У нас не получилось сбежать от доктора. Тутайн не чувствовал себя готовым к путешествию. К счастью, оказалось, что он, собственно, не болен, а только физически ослаблен и непостижимым образом отрешен от всякой действительности и от ответственности. Слушая его речи, можно было подумать, что он переживает чудесный душевный подъем. Однако, присмотревшись к нему пристальнее, я прочитывал в его больших беспокойных глазах, что он страдает. Какая-то недоступная сознанию часть его тела страдала. У меня же, после того как усталость первых дней прошла, осталось такое богатое ощущение собственного достоинства, уверенности и свежести, какое лишь в юности изредка переполняло меня – когда, например, я сидел в театре и там разворачивалась оперная увертюра, с темными пьянящими колебаниями, или когда диалоги в драме красиво или ожесточенно – но, в любом случае, неотвратимо – сгущались в бурю человеческих душ, в триумф зла, в безбожную трагическую действительность, где добро пытается утвердить себя в одиночку и в этом языческом одиночестве угасает, словно незащищенное пламя свечи, вынесенное из дому в грозовую ночь… Я в те минуты думал, что и от меня, стань я создателем художественных произведений, могло бы исходить что-то наподобие такого величественного действа – звуки или слова, некое предложение людям, исповедание веры. – И вот теперь, после стольких лет, это ощущение, это юношеское ощущение уверенности в себе появилось снова, как будто оно никогда и не исчезало, не подавлялось. Да, я опять был молод; я чувствовал эту струящуюся радость. Я разбил темницу своего духа, я снова начал записывать ноты. Мое бытие уподобилось периодически изливающемуся источнику.

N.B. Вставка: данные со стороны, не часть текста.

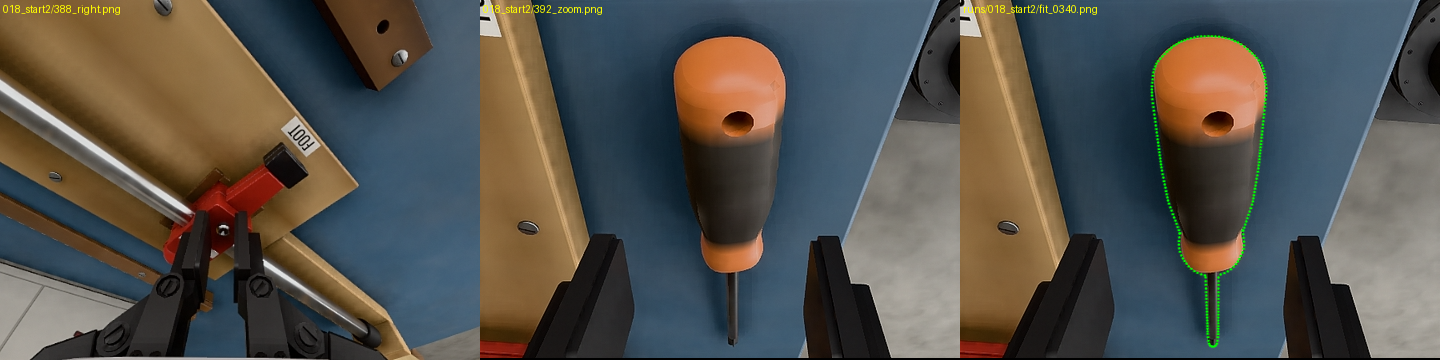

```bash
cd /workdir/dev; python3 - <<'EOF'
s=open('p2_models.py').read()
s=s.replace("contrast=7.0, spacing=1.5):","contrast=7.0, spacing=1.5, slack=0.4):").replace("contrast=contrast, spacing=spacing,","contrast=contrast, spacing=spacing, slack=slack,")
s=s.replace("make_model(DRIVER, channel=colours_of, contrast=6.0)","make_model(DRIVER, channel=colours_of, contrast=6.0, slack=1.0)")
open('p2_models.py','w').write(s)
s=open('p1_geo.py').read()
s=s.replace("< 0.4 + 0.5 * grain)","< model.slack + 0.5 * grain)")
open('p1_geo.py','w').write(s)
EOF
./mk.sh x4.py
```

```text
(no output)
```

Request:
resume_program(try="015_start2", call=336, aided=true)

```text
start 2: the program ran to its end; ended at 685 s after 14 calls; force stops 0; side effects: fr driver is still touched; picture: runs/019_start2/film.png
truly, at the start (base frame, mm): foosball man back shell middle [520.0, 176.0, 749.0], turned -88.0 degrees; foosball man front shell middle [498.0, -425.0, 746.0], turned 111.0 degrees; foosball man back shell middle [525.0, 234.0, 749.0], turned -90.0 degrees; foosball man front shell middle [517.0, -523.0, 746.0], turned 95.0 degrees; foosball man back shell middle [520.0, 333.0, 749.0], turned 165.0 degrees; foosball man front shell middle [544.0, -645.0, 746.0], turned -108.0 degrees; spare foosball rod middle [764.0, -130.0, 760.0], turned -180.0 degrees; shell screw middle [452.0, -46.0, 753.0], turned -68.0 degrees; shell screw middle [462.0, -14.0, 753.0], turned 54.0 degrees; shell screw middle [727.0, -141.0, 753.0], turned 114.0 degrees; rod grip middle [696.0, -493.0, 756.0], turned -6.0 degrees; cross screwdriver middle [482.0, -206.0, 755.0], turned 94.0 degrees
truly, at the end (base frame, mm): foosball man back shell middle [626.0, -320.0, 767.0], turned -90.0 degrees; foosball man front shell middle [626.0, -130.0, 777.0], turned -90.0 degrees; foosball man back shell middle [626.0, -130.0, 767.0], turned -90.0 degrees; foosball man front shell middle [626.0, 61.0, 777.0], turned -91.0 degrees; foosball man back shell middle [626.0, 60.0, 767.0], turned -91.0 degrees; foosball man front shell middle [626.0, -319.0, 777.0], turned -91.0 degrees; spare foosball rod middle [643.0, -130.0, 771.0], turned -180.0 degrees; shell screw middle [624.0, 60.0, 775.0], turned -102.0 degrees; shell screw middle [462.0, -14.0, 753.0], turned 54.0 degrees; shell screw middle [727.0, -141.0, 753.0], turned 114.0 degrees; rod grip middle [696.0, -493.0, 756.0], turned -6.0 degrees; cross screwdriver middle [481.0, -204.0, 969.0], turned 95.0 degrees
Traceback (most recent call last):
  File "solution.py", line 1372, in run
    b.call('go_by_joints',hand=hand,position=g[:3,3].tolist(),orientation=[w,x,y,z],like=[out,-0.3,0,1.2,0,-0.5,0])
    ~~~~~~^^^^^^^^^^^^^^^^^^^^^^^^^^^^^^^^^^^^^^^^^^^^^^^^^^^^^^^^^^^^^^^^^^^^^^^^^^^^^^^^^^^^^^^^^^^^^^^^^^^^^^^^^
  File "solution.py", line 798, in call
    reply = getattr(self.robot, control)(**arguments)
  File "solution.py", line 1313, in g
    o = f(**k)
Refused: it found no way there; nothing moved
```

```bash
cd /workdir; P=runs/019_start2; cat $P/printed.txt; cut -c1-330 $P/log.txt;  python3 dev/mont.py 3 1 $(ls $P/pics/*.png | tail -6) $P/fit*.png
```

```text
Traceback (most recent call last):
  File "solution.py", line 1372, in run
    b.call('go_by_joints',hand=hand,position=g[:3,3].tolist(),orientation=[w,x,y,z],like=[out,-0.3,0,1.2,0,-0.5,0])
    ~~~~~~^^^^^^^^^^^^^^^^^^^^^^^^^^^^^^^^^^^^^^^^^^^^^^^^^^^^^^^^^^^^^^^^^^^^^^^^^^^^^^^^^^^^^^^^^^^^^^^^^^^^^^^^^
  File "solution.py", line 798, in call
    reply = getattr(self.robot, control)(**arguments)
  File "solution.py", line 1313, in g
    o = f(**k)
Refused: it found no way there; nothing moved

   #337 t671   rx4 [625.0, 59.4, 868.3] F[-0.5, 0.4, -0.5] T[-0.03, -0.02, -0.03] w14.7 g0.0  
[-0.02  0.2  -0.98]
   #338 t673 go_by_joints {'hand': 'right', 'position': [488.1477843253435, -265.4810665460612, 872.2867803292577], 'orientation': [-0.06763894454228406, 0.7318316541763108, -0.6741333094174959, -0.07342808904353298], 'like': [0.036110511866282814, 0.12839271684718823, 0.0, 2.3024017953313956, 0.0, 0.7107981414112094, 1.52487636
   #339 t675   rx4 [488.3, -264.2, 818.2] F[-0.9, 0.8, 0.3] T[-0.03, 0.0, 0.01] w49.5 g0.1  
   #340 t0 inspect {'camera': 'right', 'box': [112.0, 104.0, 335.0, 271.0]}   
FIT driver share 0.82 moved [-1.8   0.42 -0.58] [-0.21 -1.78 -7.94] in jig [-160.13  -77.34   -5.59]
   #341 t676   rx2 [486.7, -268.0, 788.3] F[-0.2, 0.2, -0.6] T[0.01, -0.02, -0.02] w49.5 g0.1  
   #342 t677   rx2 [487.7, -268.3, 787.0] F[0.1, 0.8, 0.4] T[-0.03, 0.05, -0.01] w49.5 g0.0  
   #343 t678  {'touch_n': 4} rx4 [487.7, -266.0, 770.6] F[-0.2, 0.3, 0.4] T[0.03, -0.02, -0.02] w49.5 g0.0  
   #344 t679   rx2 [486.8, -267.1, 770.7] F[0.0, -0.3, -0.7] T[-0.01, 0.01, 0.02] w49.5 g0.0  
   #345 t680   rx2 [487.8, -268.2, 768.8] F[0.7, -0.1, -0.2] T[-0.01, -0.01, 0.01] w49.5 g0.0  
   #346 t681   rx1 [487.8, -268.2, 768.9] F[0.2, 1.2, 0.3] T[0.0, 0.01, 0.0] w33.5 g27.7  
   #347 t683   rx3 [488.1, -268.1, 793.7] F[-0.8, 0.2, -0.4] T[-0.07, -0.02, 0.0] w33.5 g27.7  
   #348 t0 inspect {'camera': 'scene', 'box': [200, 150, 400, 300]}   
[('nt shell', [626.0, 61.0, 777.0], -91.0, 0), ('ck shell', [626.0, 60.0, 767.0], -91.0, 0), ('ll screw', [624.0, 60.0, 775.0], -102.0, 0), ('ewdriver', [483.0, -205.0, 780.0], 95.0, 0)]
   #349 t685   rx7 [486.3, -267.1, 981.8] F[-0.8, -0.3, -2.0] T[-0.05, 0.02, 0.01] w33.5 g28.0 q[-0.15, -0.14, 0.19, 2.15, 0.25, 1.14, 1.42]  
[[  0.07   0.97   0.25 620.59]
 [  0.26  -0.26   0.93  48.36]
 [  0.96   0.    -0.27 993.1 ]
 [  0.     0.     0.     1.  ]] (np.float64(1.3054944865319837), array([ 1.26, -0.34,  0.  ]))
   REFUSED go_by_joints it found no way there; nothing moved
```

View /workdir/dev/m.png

Противоположность между странным самочувствием Тутайна и моим собственным счастливым состоянием порой представлялась мне совершенно невыносимой. Однажды я даже с досадой крикнул:

– Теперь выяснилось, кто из нас двоих лучший! Моя кровь отравила тебя, хотя, судя по основным показателям, она совместима с твоей; твоя же кровь освободила меня от всех тормозящих факторов. Мне было оказано благодеяние; а худшее бушует в тебе, словно прожорливый зверь.

– В мире материи действуют извращенные законы, – живо откликнулся он. – Неблагоприятные качества порой сочетаются с телесным благополучием. Дурные поступки нередко вознаграждаются. Стоит только всем сердцем захотеть дурного, и ты пожнешь удовольствие…

Я попытался его перебить; но он упорно не давал мне вставить ни слова.

– Ты великий музыкант, я тебе это часто говорил; но теперь моя убежденность в этом стала ощутимой. Поначалу, после эксперимента, я слышал только неистовый рокот темных звуков, какой может исходить от бронзового колокола или от тяжелой неподъемной пластины, если по ней ударить. Однако теперь дело с моей здоровой телесной непробиваемостью обстоит так, словно по мне уже отзвонили панихиду: панцирь, который состоит из хорошего пищеварения и влажных грез, подсказанных промежностью{449}, сломан; и отныне я могу слышать те песни, которые проникли в меня вместе с тобой.

Я смущенно рассмеялся.

– Это бесконечно красиво. Как если бы кто-то умирал и, умирая, рухнул на обнаженное живое тело, белое, и юное, и дышащее, готовое к любви: он бы тогда ощутил свою смерть как объятие.

– Песнопение миров присутствует во всех нас, – отмахнулся я. – Оно становится слышным при лихорадке; когда мы ослаблены, тогда оно и слышно. Обмороки, наркоз, монотонный дождь, черная ночная буря, мочеиспускание – когда наш мочевой пузырь настолько полон, что вот-вот лопнет, – облегчение, которое мы иногда позволяем испытать своим чреслам, тишина, когда мы совершенно одиноки, – все это делает ясно различимым тот самый неисчерпаемый аккорд{450}… Значит, то, что ты ощущаешь или чем наслаждаешься, – не мое достояние.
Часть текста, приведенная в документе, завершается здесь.